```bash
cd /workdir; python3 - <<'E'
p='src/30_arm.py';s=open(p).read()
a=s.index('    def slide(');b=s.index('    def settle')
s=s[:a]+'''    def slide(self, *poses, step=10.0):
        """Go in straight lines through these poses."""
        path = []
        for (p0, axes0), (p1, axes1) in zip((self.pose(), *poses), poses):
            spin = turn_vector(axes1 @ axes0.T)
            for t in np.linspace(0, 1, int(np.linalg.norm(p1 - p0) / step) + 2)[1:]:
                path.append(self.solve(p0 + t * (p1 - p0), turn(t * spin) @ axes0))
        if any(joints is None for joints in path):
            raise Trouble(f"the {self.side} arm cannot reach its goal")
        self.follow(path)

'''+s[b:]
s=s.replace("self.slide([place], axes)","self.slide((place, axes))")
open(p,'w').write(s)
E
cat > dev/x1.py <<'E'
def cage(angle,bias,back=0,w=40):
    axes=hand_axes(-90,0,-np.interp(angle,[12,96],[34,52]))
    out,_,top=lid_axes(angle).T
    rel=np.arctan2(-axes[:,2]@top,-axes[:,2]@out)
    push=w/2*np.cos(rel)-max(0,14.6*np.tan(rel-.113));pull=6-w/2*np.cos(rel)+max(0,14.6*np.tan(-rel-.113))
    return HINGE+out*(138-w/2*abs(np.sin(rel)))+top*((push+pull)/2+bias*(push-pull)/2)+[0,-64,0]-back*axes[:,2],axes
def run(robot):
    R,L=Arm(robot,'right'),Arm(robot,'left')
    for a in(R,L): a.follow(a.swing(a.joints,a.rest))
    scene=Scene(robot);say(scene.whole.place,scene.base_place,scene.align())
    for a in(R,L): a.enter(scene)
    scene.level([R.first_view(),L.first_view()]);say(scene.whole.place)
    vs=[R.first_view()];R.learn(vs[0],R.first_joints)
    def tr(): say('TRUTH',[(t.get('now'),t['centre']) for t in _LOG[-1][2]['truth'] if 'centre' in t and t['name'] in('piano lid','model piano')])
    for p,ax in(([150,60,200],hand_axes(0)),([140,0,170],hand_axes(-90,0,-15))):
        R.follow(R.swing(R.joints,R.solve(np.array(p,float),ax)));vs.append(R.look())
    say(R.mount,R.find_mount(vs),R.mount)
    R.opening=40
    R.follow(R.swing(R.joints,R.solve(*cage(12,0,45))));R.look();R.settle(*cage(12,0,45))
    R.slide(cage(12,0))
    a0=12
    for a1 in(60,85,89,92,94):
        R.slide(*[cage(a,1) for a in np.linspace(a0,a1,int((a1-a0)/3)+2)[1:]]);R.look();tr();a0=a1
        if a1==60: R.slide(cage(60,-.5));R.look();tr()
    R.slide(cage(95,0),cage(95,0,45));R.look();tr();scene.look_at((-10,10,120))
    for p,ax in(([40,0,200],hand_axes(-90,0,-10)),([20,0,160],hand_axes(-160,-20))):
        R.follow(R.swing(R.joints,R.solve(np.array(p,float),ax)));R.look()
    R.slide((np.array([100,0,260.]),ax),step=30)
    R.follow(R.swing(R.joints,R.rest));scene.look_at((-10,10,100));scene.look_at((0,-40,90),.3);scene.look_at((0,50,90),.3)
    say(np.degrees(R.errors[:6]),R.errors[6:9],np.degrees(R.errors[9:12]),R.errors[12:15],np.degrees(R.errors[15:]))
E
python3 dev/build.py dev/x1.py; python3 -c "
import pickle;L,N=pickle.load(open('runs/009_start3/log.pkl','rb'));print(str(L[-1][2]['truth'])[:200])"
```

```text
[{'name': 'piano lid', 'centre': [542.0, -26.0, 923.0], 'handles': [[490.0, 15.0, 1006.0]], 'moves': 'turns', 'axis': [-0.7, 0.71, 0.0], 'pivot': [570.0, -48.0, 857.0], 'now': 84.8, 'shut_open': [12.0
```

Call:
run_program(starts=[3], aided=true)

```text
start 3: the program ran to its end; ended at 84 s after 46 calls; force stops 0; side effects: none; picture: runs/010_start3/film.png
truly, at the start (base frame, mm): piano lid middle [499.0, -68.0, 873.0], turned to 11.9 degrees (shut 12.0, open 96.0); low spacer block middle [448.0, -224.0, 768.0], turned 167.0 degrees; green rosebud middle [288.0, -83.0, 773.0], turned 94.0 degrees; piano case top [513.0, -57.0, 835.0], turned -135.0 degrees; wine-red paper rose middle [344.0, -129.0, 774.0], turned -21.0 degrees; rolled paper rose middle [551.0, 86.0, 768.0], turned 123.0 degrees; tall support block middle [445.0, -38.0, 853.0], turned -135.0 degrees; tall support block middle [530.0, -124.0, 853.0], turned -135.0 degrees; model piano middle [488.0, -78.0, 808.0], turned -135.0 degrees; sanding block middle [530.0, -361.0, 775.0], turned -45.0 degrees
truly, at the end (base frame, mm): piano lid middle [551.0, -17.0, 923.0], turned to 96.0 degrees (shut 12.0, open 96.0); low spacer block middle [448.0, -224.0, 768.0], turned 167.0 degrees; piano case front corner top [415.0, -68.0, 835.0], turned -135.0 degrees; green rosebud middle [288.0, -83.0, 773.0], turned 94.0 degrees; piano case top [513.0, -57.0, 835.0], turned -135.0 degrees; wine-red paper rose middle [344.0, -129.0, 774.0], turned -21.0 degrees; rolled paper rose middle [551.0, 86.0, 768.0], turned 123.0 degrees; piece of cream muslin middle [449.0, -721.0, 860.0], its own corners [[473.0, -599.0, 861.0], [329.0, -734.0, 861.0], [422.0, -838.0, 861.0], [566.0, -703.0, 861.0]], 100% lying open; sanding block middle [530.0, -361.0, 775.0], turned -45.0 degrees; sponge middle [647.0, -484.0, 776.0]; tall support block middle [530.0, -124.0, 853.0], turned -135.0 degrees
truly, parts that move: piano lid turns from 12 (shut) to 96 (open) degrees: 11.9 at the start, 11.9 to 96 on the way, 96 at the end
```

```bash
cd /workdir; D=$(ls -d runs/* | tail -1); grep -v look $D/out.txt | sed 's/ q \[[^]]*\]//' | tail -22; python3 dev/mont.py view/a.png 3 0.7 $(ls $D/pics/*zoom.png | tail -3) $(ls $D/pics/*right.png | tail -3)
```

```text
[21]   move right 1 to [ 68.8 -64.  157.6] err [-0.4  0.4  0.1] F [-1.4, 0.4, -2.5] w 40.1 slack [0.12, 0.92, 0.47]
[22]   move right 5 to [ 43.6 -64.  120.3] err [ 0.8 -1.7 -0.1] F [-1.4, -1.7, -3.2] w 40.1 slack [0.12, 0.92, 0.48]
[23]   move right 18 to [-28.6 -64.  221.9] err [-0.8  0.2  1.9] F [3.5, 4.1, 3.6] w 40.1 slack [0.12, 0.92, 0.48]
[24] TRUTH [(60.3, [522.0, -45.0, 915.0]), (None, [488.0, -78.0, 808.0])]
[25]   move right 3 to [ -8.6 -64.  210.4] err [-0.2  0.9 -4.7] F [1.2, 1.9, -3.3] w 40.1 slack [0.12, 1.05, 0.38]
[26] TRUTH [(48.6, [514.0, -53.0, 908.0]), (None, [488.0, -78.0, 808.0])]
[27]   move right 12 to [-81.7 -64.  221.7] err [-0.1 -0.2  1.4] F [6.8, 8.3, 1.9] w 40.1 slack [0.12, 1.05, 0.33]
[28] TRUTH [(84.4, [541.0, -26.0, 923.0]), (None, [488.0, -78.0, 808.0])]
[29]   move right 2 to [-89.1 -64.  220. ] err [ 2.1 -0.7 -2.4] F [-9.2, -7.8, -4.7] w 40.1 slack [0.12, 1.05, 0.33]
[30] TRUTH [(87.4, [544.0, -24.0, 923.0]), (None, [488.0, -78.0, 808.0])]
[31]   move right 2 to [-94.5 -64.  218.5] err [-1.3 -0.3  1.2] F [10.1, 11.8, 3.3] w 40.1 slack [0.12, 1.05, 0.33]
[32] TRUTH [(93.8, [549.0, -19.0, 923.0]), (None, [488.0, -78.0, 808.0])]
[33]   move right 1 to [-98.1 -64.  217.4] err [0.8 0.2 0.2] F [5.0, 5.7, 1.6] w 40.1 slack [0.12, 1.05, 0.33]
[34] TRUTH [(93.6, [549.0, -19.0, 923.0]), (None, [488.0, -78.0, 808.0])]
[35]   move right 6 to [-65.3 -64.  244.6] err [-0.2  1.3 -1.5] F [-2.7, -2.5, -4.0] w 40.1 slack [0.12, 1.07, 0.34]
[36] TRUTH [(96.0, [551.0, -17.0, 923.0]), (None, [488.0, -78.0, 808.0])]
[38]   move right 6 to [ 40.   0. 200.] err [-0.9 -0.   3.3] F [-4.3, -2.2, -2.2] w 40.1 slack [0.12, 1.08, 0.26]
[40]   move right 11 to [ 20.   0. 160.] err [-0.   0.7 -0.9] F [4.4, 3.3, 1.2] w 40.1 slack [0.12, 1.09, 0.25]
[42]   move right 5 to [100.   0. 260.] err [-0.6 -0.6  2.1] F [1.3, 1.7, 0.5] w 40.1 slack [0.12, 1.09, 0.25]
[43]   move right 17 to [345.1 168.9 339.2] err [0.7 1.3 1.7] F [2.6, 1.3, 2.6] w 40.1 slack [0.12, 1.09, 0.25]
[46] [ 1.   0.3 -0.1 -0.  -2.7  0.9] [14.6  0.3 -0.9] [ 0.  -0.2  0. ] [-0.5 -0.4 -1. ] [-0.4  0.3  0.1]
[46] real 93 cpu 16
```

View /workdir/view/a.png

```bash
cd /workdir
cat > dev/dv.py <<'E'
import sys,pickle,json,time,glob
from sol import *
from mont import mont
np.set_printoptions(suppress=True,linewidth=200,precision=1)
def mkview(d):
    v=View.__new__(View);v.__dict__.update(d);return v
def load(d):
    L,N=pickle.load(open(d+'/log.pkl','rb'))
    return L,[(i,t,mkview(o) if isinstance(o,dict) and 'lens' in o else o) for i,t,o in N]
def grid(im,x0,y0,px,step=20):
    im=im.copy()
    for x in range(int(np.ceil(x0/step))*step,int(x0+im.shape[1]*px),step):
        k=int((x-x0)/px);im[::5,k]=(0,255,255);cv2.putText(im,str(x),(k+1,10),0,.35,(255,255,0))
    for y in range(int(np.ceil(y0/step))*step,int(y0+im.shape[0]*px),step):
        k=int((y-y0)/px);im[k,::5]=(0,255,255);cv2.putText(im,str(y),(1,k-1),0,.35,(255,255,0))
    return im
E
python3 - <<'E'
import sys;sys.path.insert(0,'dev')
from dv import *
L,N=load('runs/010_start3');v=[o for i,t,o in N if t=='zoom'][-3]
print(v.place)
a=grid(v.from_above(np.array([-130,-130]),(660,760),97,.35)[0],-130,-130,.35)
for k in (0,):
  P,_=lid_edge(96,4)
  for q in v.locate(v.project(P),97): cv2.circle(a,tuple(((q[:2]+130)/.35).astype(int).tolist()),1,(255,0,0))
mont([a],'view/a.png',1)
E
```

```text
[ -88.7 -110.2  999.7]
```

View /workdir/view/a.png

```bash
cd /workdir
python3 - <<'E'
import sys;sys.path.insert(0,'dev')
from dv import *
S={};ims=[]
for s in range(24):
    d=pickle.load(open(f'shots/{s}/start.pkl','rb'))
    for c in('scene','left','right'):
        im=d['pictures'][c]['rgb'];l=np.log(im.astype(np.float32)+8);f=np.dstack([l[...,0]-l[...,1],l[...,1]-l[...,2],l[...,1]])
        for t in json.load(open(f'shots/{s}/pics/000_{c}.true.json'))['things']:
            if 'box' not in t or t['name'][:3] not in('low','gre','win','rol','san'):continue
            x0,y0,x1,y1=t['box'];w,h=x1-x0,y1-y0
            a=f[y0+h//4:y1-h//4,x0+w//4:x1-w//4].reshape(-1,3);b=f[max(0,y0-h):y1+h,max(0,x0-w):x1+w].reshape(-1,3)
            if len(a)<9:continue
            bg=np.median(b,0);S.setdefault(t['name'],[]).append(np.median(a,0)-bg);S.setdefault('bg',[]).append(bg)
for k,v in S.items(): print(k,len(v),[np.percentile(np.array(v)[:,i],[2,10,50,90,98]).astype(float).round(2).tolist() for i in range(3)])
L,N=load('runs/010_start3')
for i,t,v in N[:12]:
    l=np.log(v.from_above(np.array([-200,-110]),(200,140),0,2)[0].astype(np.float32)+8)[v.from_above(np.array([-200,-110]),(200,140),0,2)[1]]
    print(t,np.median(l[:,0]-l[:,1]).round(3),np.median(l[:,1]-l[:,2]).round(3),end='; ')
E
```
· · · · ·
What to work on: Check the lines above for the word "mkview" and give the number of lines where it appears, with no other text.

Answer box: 2